DAERAH  

Gempur Rokok Ilegal: Wabup Sidoarjo Pimpin Pemusnahan 9 Juta Batang Senilai Rp13,5 Miliar

SIDOARJO, NUSANTARAPOS, (24/6/2026) – Pemerintah Kabupaten Sidoarjo bersama Kantor Bea Cukai Sidoarjo mempertegas komitmen memberantas peredaran Barang Kena Cukai (BKC) ilegal. Komitmen itu diwujudkan melalui pemusnahan jutaan batang rokok ilegal, edukasi penanganan BKC ilegal, serta sosialisasi pemanfaatan Dana Bagi Hasil Cukai Hasil Tembakau (DBHCHT) Tahun 2026.

Kegiatan berlangsung secara seremonial di Sentra Industri Hasil Tembakau (SIHT) Sidoarjo, Desa Candipari, Kecamatan Porong, Rabu (24/6/2026).
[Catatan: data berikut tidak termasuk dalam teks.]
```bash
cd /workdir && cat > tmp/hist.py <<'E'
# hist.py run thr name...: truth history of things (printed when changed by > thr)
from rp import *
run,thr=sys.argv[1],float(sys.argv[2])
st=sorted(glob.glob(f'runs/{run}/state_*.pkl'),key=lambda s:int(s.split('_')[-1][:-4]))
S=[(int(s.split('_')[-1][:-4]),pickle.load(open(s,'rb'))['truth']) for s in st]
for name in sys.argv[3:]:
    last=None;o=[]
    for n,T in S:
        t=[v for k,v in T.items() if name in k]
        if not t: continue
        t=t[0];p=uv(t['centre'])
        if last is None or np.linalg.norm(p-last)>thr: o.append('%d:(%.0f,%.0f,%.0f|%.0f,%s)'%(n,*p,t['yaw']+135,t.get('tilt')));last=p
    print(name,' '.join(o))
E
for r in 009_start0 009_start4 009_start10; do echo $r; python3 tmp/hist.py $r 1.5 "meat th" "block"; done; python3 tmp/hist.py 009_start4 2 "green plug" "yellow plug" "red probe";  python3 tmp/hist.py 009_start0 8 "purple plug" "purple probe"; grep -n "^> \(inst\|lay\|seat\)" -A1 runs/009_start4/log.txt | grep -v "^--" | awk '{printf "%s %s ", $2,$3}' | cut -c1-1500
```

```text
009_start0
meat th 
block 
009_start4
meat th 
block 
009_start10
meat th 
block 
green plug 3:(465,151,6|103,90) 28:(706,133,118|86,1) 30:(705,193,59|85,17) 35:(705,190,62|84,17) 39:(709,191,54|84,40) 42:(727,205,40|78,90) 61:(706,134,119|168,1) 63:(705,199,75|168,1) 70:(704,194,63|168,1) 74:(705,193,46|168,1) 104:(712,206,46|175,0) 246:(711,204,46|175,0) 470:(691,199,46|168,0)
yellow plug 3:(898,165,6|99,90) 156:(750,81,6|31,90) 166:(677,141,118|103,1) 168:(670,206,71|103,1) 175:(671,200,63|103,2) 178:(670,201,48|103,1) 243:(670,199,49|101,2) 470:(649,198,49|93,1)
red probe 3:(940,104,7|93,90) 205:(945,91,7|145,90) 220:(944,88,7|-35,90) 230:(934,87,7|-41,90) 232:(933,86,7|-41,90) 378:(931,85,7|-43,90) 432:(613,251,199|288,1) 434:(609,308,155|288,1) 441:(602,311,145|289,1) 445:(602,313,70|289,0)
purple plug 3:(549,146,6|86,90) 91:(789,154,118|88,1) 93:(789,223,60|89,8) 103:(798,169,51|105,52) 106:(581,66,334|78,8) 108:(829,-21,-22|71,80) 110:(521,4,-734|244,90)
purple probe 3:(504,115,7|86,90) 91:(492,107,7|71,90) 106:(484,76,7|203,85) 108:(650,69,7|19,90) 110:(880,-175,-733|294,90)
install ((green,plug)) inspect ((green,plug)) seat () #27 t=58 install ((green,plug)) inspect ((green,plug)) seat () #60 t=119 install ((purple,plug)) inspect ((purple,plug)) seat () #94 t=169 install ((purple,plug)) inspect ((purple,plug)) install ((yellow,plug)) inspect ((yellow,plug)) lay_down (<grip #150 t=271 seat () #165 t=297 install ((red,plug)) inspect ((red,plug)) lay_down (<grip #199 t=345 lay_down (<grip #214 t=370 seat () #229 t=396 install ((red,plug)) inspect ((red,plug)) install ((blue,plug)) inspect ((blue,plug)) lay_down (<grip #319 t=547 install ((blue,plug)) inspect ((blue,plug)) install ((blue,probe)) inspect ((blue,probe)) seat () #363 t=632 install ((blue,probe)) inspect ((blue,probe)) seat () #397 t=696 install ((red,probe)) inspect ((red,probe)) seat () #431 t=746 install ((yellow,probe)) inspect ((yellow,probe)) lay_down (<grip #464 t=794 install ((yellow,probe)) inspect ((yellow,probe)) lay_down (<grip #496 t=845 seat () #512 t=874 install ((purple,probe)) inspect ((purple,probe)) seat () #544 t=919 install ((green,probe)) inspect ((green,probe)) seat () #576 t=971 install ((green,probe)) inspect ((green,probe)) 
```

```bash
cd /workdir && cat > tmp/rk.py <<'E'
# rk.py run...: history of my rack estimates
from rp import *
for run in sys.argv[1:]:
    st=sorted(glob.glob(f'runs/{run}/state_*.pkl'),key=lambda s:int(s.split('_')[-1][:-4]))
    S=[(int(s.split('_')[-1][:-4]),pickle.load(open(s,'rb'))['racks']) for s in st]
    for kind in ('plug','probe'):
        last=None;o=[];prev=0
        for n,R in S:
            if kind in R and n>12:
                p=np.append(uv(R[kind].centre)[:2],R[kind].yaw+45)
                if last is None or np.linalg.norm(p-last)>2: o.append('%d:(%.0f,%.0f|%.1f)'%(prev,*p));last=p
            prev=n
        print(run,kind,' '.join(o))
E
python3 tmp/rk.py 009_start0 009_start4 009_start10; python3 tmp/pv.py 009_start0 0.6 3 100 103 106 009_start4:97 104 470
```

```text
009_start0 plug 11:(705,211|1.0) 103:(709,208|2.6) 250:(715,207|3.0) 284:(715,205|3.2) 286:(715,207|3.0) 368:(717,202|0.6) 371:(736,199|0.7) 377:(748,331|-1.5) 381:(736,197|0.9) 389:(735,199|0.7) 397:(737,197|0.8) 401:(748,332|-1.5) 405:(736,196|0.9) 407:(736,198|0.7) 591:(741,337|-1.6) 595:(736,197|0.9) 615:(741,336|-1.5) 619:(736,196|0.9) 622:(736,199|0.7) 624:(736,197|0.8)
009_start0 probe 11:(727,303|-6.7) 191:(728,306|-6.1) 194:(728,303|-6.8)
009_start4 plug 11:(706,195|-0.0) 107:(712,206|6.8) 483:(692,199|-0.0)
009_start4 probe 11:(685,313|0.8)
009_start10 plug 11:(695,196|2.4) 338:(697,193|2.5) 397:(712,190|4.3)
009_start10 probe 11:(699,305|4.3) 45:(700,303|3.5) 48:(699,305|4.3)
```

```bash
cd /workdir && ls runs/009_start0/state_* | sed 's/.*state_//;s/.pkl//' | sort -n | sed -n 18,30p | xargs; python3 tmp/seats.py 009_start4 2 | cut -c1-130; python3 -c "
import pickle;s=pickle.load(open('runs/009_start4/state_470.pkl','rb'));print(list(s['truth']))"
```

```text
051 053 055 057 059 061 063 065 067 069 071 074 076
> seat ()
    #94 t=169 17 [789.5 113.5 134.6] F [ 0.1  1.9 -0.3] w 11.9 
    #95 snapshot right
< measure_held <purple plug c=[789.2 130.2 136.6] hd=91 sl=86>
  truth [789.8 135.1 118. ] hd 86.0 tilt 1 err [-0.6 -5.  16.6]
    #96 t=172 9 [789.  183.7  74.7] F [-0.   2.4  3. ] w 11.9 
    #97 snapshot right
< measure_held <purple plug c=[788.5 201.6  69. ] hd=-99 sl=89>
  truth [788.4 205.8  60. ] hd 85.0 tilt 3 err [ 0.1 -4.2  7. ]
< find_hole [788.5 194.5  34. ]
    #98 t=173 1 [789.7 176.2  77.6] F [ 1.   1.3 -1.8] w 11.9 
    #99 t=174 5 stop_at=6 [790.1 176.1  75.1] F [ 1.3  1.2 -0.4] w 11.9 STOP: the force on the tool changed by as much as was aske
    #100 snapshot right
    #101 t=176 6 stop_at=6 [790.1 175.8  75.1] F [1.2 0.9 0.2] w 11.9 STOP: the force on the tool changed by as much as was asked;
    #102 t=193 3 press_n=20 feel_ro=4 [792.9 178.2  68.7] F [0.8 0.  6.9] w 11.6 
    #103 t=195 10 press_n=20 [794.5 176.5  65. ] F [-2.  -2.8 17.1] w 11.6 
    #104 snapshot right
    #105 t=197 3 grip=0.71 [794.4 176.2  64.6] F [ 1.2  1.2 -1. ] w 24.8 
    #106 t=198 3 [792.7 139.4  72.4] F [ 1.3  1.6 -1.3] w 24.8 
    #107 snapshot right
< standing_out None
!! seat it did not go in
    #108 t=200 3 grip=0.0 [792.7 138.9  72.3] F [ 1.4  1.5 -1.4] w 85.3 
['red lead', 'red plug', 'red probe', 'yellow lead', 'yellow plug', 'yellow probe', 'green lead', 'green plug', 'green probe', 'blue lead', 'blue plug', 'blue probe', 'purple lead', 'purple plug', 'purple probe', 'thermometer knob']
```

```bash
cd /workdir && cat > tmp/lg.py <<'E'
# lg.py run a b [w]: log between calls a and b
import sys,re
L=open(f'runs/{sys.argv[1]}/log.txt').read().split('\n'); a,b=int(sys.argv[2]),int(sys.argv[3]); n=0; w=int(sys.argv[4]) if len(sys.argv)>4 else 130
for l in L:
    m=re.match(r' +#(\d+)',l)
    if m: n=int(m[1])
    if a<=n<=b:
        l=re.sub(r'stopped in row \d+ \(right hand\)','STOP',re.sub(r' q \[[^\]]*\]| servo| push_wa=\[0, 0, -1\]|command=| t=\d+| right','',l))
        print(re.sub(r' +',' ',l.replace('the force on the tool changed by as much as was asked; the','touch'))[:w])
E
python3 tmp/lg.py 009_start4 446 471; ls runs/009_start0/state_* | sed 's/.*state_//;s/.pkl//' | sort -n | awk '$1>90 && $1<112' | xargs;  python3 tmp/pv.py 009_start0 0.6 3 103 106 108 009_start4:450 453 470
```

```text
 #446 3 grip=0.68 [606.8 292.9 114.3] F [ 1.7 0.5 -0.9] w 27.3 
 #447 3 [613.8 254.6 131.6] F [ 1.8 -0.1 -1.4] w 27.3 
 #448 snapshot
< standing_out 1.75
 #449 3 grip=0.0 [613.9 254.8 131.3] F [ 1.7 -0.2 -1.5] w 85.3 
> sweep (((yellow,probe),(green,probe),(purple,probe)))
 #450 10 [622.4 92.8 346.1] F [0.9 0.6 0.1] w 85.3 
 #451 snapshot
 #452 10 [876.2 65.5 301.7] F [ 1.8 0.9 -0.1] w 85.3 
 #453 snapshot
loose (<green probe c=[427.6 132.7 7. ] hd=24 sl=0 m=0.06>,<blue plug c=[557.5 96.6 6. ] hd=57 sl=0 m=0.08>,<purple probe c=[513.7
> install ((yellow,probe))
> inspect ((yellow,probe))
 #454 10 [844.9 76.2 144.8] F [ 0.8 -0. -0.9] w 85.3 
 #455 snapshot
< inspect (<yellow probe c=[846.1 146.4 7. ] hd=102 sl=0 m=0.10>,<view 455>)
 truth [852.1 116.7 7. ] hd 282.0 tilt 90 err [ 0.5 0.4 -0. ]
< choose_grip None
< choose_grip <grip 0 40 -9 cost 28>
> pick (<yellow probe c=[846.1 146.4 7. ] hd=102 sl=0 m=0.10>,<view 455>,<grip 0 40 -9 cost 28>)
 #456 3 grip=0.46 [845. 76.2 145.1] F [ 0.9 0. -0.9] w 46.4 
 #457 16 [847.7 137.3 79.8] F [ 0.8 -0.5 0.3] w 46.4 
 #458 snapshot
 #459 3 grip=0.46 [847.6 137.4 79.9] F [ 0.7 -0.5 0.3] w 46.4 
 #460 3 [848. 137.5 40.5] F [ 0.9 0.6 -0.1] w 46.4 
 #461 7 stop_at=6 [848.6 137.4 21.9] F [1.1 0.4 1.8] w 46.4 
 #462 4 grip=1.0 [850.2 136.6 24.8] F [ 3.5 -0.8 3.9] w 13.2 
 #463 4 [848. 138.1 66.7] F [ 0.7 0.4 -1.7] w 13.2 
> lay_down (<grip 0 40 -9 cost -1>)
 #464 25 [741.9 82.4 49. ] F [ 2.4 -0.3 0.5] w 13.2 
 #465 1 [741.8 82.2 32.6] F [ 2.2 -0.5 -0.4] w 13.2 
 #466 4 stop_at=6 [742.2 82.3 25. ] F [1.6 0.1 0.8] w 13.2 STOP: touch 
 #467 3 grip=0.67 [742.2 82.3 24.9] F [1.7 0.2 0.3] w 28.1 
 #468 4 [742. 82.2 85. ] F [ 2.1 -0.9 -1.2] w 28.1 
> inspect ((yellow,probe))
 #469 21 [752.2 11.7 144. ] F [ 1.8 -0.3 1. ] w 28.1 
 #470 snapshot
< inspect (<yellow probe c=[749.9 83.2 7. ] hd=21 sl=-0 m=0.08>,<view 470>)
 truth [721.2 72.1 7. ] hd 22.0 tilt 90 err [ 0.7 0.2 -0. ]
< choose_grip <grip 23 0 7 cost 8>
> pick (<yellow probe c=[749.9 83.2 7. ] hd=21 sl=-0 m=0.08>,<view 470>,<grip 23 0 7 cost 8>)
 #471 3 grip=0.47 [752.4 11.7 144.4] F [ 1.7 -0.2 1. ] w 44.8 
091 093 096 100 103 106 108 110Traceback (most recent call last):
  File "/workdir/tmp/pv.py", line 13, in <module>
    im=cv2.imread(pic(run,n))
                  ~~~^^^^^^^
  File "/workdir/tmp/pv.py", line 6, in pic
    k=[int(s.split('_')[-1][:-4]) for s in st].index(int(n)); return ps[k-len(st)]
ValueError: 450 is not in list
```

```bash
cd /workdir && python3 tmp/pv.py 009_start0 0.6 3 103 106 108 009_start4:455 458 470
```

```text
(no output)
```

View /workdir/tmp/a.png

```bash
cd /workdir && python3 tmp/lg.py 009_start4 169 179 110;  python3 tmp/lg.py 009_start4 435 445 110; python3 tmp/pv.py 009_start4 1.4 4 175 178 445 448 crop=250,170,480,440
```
Acara dipimpin langsung Wakil Bupati Sidoarjo Hj. Mimik Idayana, S.A.P., dan dihadiri jajaran Forkopimda, Kepala Bea Cukai Sidoarjo Rudy Hery Kurniawan, serta Satpol PP dari sejumlah daerah di Jawa Timur.

Hj. Mimik Idayana menegaskan bahwa pemberantasan harus dibarengi pembinaan agar pelaku usaha bisa beroperasi secara sah dan berkelanjutan. SIHT hadir sebagai fasilitas afirmasi pemerintah untuk membantu pelaku usaha mengurus izin, memenuhi ketentuan cukai, serta mendapatkan pendampingan bisnis dan pemasaran.

“SIHT adalah solusi nyata. Kami tidak hanya menindak yang ilegal, tapi juga merangkul agar usaha bisa berjalan sesuai aturan, tenang, dan berkontribusi bagi perekonomian daerah,” ujarnya.

Keberadaan SIHT juga bertujuan menekan peredaran rokok ilegal, memberdayakan IKM, menggerakkan ekonomi kerakyatan, serta mendukung penataan wilayah sesuai peraturan tata ruang.

Rincian Barang yang Dimusnahkan

Sebanyak 9.096.760 batang rokok ilegal dimusnahkan, dengan rincian sebagai berikut:

Proses pemusnahan dilakukan dengan dua tahap: pembakaran secara simbolis di lokasi SIHT, kemudian seluruh barang dimusnahkan secara menyeluruh menggunakan insinerator di PT PRIA (Putra Restu Ibu Abadi), Ngoro, Mojokerto. Metode yang digunakan ramah lingkungan dan sesuai regulasi hingga barang tidak bernilai ekonomis lagi.

Sinergi DBHCHT untuk Kesejahteraan Masyarakat.

Kepala Kantor Bea Cukai Sidoarjo menegaskan bahwa keberhasilan penindakan ini merupakan hasil sinergi yang kuat antara Bea Cukai, Pemerintah Daerah, aparat penegak hukum, dan masyarakat melalui optimalisasi alokasi DBHCHT. Dana tersebut dikembalikan kepada masyarakat dalam bentuk program penegakan hukum, peningkatan kualitas bahan baku, pembinaan industri, hingga dukungan layanan kesehatan.

Pemerintah Daerah dan Bea Cukai mengimbau seluruh masyarakat dan pelaku usaha untuk menghentikan produksi maupun peredaran rokok ilegal, baik tanpa pita cukai resmi, menggunakan pita cukai palsu, maupun pita cukai bekas. Pengawasan dan penindakan akan terus diperketat demi menjaga iklim usaha yang sehat, melindungi konsumen, serta mengamankan penerimaan negara. (Adv/Aryo).